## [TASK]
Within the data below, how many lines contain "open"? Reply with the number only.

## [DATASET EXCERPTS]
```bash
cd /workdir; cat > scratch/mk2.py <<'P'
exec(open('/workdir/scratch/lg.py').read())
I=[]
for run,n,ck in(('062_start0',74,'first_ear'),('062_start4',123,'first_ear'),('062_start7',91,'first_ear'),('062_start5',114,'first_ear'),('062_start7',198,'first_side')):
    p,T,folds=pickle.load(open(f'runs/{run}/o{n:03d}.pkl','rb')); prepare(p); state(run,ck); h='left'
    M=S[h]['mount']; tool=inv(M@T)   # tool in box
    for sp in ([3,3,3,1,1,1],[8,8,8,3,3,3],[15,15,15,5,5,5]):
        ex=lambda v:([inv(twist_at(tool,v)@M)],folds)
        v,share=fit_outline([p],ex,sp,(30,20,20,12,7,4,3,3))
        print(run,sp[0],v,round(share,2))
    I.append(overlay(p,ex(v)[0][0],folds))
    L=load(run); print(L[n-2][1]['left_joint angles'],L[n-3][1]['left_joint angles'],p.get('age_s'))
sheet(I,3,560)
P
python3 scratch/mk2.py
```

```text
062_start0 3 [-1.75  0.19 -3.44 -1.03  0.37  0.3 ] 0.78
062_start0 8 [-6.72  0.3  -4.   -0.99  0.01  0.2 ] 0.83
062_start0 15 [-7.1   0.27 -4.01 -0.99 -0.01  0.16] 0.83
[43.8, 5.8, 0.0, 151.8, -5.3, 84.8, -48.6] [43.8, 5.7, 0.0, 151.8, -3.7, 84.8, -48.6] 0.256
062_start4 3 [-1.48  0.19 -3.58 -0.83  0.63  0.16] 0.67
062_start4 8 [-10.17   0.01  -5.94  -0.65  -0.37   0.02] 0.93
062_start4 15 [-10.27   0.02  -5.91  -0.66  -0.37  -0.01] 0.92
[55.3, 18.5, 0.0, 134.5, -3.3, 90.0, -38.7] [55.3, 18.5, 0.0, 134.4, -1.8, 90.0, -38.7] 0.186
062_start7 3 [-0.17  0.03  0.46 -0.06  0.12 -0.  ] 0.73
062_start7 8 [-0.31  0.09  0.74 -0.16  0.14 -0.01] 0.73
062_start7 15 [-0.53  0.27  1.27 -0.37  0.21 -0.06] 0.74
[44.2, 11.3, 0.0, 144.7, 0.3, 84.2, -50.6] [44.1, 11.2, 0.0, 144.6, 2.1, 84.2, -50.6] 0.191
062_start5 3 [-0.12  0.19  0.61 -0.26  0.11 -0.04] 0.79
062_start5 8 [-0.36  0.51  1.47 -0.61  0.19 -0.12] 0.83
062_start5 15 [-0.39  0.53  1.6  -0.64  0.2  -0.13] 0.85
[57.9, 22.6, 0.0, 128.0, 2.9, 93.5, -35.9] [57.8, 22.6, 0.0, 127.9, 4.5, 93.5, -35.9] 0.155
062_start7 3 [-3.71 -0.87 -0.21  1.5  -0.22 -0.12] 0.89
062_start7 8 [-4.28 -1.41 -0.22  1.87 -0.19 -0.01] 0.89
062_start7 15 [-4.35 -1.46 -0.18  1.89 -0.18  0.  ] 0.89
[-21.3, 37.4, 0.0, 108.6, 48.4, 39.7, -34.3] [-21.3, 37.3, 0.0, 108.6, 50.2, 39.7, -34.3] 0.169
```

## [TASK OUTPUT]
2